Why is my new gaming PC getting terrible internet speeds? 

I just built a new gaming PC and the Wi-Fi speed on it is awful. The Wi-Fi icon shows strong signal, so I assumed signal wasn’t the issue. I already updated Windows, installed the motherboard Wi-Fi driver, rebooted the router, reset network settings, flushed DNS, and checked Task Manager. Nothing obvious is using bandwidth.

Could this be a bad Wi-Fi card, or is there something obvious I’m missing?

First dumb question: are the external antennas actually screwed in? Not being sarcastic. A lot of motherboard Wi-Fi works horribly without the antennas, even if Windows still shows “connected”. Also don’t leave the antenna puck behind the PC case under the desk. That metal box can absolutely hurt the signal. Put the antennas up on the desk, away from the back of the case, and test again.

Since this is Wi-Fi and not Ethernet, I’d check the actual radio situation before blaming the motherboard.

Run NetSpot and check the band, SNR/SIR, channel congestion, and signal quality — not just the Wi‑Fi bars.

Also check Device Manager.

Network adapters → your Wi-Fi adapter → Properties → Advanced.

Look for things like preferred band, roaming aggressiveness, power saving mode, channel width, and 802.11 mode.

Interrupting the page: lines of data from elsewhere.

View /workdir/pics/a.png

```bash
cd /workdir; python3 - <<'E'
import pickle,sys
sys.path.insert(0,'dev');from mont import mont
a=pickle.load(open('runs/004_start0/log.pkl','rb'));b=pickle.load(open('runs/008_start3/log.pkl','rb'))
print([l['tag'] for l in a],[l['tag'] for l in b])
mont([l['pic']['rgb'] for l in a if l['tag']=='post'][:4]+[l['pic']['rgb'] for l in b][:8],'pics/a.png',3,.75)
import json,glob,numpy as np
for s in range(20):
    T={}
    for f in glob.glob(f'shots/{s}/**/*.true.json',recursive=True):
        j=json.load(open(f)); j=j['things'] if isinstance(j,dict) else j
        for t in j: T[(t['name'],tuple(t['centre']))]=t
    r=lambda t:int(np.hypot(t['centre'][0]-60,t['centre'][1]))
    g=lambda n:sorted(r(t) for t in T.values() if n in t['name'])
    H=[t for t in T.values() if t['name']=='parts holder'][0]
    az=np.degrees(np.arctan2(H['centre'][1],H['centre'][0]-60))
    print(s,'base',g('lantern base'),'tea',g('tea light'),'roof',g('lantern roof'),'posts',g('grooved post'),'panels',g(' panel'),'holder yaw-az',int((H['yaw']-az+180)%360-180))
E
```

I’d set preferred band to 5 GHz or 6 GHz if your router supports it.

And install the Wi-Fi driver from the motherboard vendor or the actual Wi-Fi chip vendor. Windows Update drivers are sometimes “good enough to connect” but not good enough for performance.

I checked, and the channel I was using was indeed quite congested. I switched my computer to 6 GHz, and so far, things are noticeably better.

I’ll still have to use Ethernet eventually, but at least now I know the motherboard isn’t broken.